No, I would say you've got to be more active, and hope. I'm always in favor of hope and prayer, but I think if you restrict yourself to that-- I think, in fact, we have got to actively try to aid those who are inside Iraq and outside Iraq who may have motivations for replacing him. I think we also ought to shape the political environment. Iraq today has become a terribly sad place. Yet, we forget what Iraq was just a short ten years ago. It had the largest middle class in the Middle East. It had a superb education system, high system, public health system-- It lived under a tyrannical and horrible regime, but in fact it was a secular society, a garden spot in the Middle East where they are few garden spots. It has two river valleys that have been irrigated successfully for thousands of years. The agricultural production in Iraq was always fantastic.

And yet, today--and I fault American policy for this as much as anything else--we have not held out an image of what is the future after Saddam? If I were an Iraqi, would I be willing to run the risk to my own survival and that of my family, by trying to get rid of Saddam, if I didn't know what tomorrow is likely to be? I think we should have crafted a package that said, look, with Saddam's replacement, Iraq will be reintegrated into the world. The debts and all will be forgiven. We view you as a major rock of stability in the Middle East, etc.

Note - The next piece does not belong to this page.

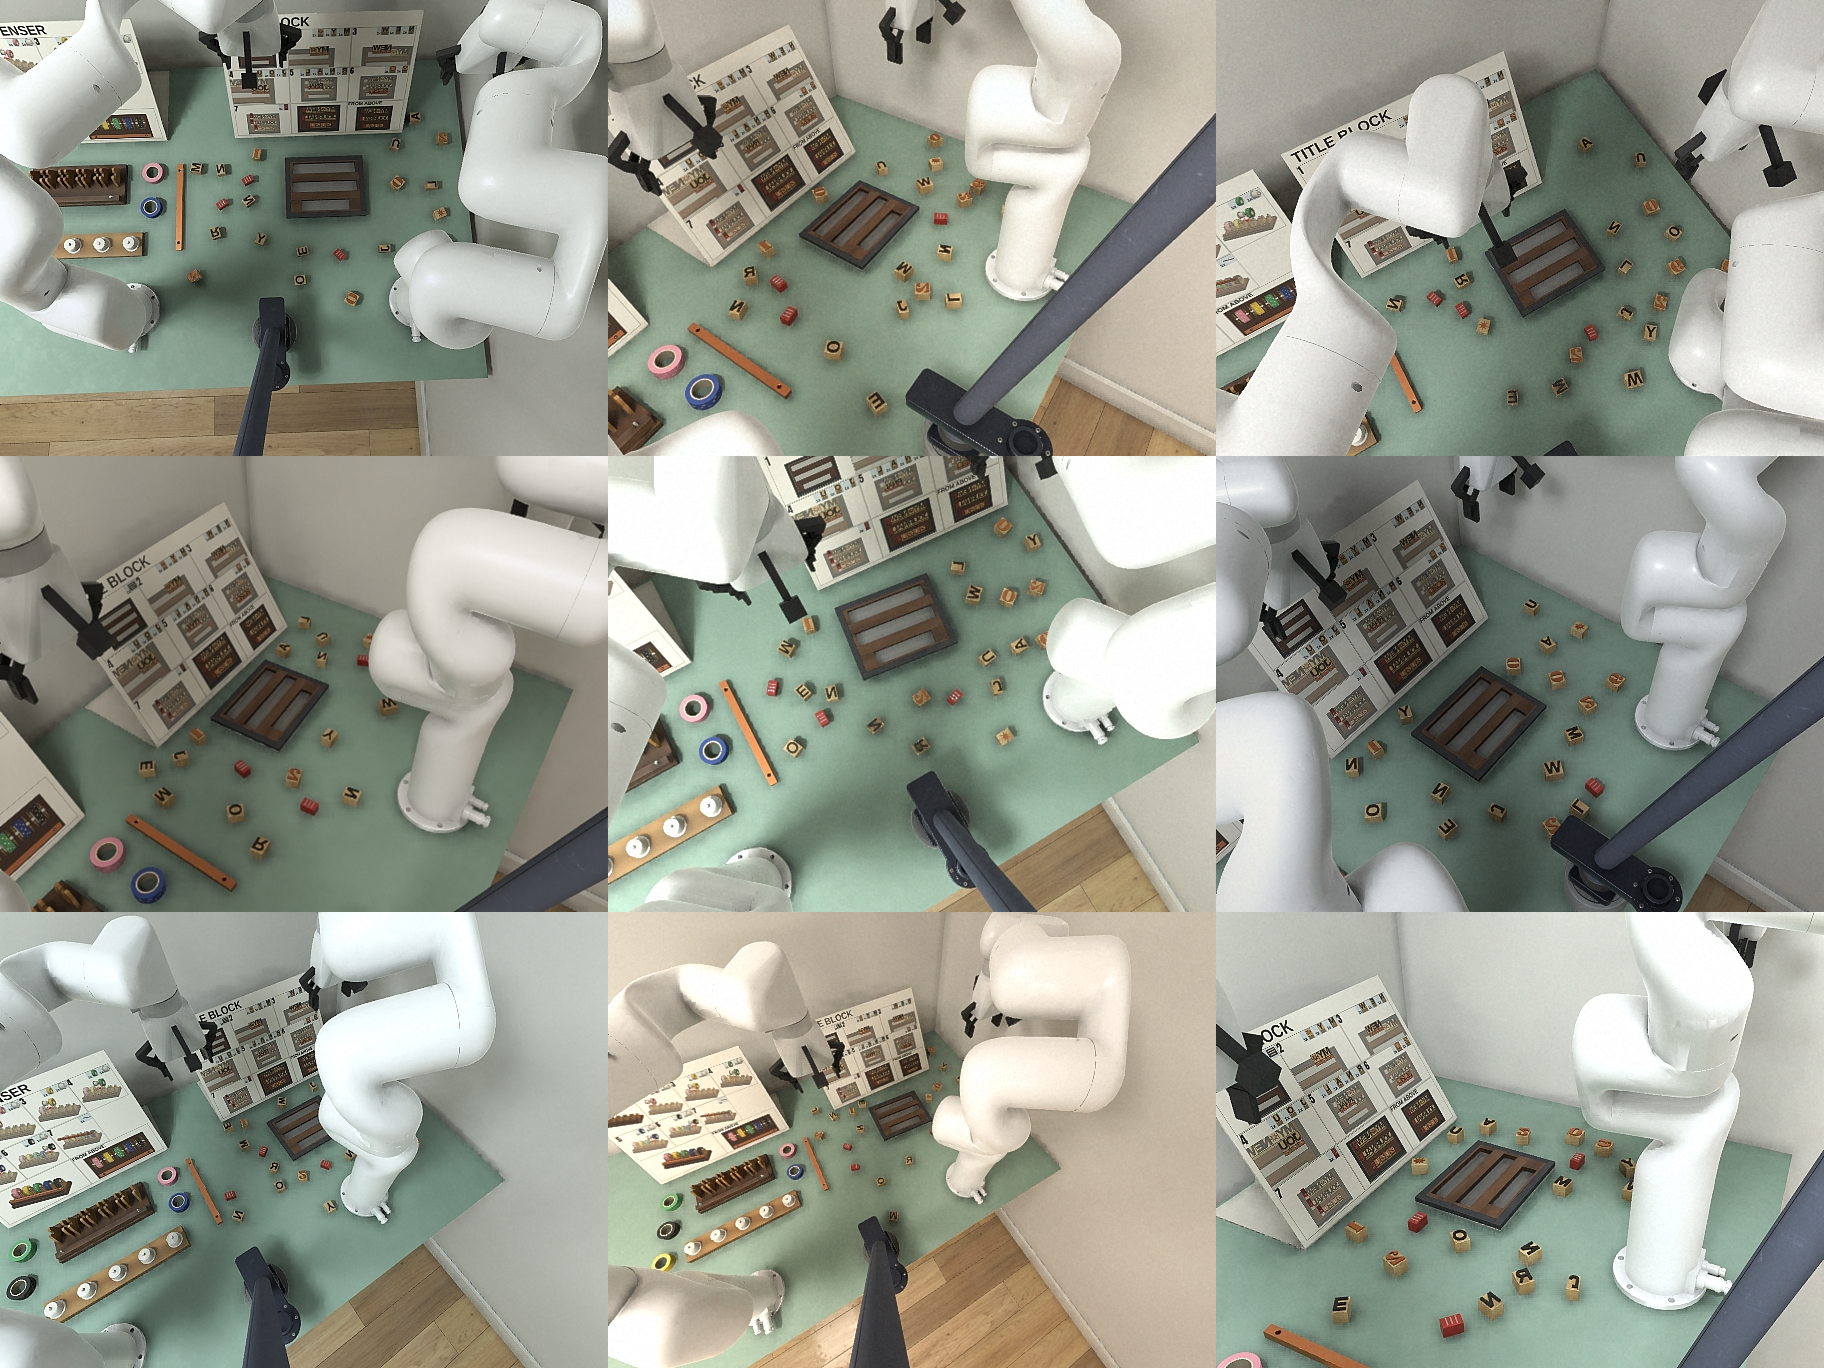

We haven't crafted that political strategy. I think it is wrong to think that $97,000,000 fed into clandestine opposition groups or open opposition groups, without a political strategy-- So I would not just hope. And I don't, quite frankly--let me say--I don't believe containment, over the long run, is an appropriate strategy. Containment is condemning of Iraq to a regime that is truly horrendous, as well as condemning the region to things-- I don't think, for example, the maintenance bombing that the Administration is carrying on almost daily in Iraq, is something that we as a country should be happy with. A), I don't think it will win the political battle. I think it is going to very quickly become a larger political issue with our allies. We're already seeing the Turks object to it. And there's less enthusiasm in the Gulf than there used to be for this policy. Containment of that sort worked with regard to the Soviets, but it existed under far different conditions there. So, I think, in fact, the pressure--I would turn it on its head and say, a), we work actively for replacement of Saddam. In the meantime, we certainly do try to contain him. And we certainly might resort to some level of inspections, although I'm not very confident they're good. But the first objective has got to be replacement.